Outubro, mês de conscientização missionária

Padre José Luiz Nascibem, vigário paroquial

Outubro é o mês missionário, trata-se de um período de conscientização, animação e cooperação missionária em todo o mundo. O objetivo é sensibilizar, despertar vocações missionárias e realizar a Coleta no Dia Mundial das Missões, penúltimo domingo de outubro, conforme instituído pelo papa Pio XI em 1926. “A alegria do Evangelho para uma Igreja em saída”. Este é o tema escolhido pelas Pontifícias Obras Missionárias (POM) para a Campanha Missionária de 2017.

Tudo está em sintonia como os ensinamentos do papa Francisco quando afirma: “A alegria do Evangelho enche o coração e a vida inteira daqueles que se encontraram com Jesus” (EG 1). Essa alegria precisa ser anunciada pela Igreja que caminha unida, em todos os tempos e lugares, e em perspectiva ad gentes. Por isso, o lema: “Juntos na missão permanente”.

A cada ano o Papa envia para toda Igreja uma mensagem para este tempo. Este ano o Papa Francisco lembra-nos que: “A missão da Igreja é animada por uma espiritualidade de êxodo contínuo”. Trata-se de “sair da própria comodidade e ter a coragem de alcançar todas as periferias que precisam da luz do Evangelho” (EG 20). Lembra-nos Francisco que a Igreja é, por sua natureza, missionária; se assim não for, deixa de ser a Igreja de Cristo, não passando duma associação entre muitas outras, que rapidamente veria exaurir-se a sua finalidade e desapareceria.

Lembra-nos a exortação que o mundo tem uma necessidade essencial do Evangelho de Jesus Cristo. Ele, através da Igreja, continua a sua missão de Bom Samaritano, curando as feridas sanguinolentas da humanidade, e a sua missão de Bom Pastor, buscando sem descanso quem se extraviou por veredas enviesadas e sem saída. Diante da necessidade do mundo a Igreja por meio da proclamação do Evangelho, Jesus torna-Se sem cessar nosso contemporâneo, consentindo à pessoa que O acolhe com fé e amor experimentar a força transformadora do seu Espírito de Ressuscitado que fecunda o ser humano e a criação, como faz a chuva com a terra.

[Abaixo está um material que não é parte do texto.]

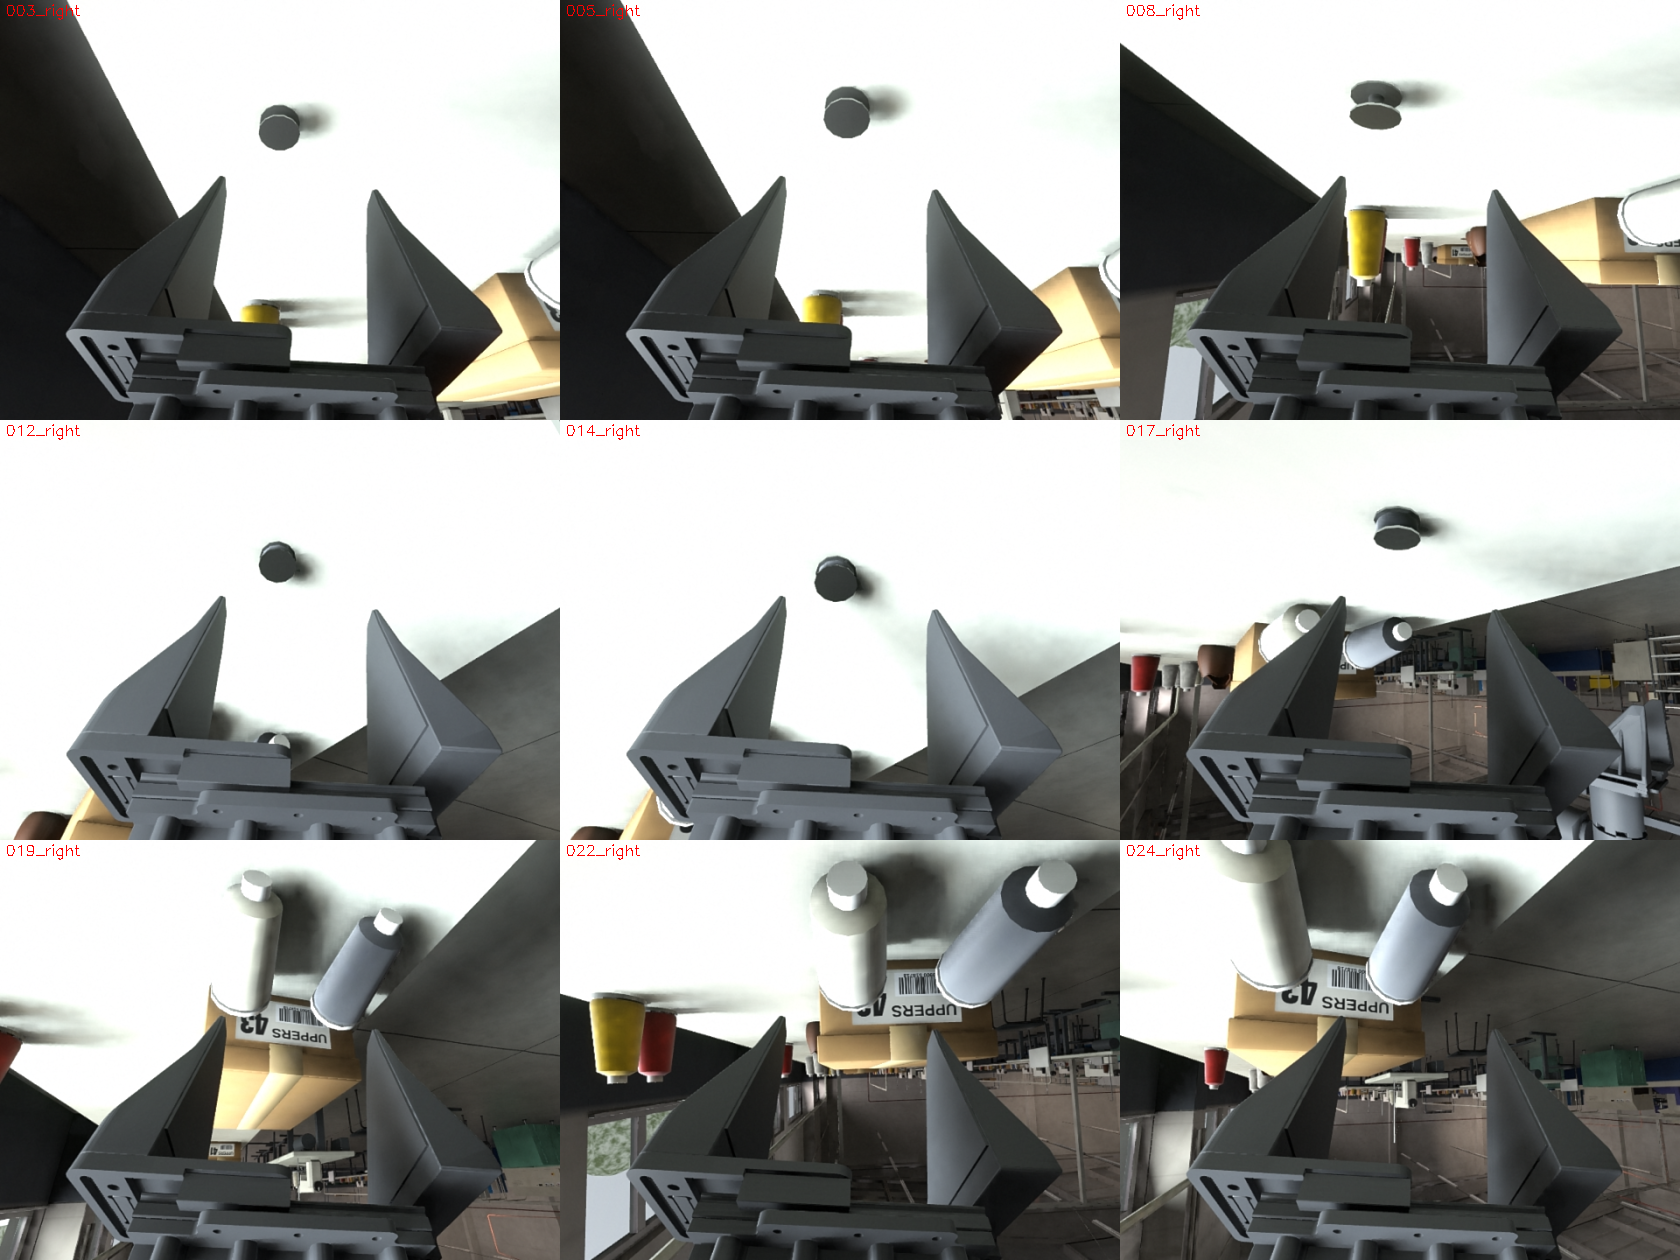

Na sequência nos adverte que a missão da Igreja de que não é fim em si mesma, mas instrumento e mediação do Reino. Uma Igreja autorreferencial, que se compraza dos sucessos terrenos, não é a Igreja de Cristo, seu corpo crucificado e glorioso. Por isso mesmo, é preferível “uma Igreja acidentada, ferida e enlameada por ter saído pelas estradas, a uma Igreja enferma pelo fechamento e a comodidade de se agarrar às próprias seguranças”.

Por fim, o Papa Francisco nos convida a missão tendo como modela Maria, mãe da evangelização. Movida pelo Espirito, Ela disse sim e assim acolheu o Verbo com fé humilde e serviçal. Que todos nós tomemos consciência de nossa vocação missionária. O ser missionário não é somente ir para uma terra distante. Isto é uma bela e especifica vocação. Mas todos nós devemos evangelizar o lugar onde vivemos. Diante de determinados fatos dizemos que falta Deus no coração das pessoas. É verdade. Porém se falta Deus cabe a nós torna-lo conhecido.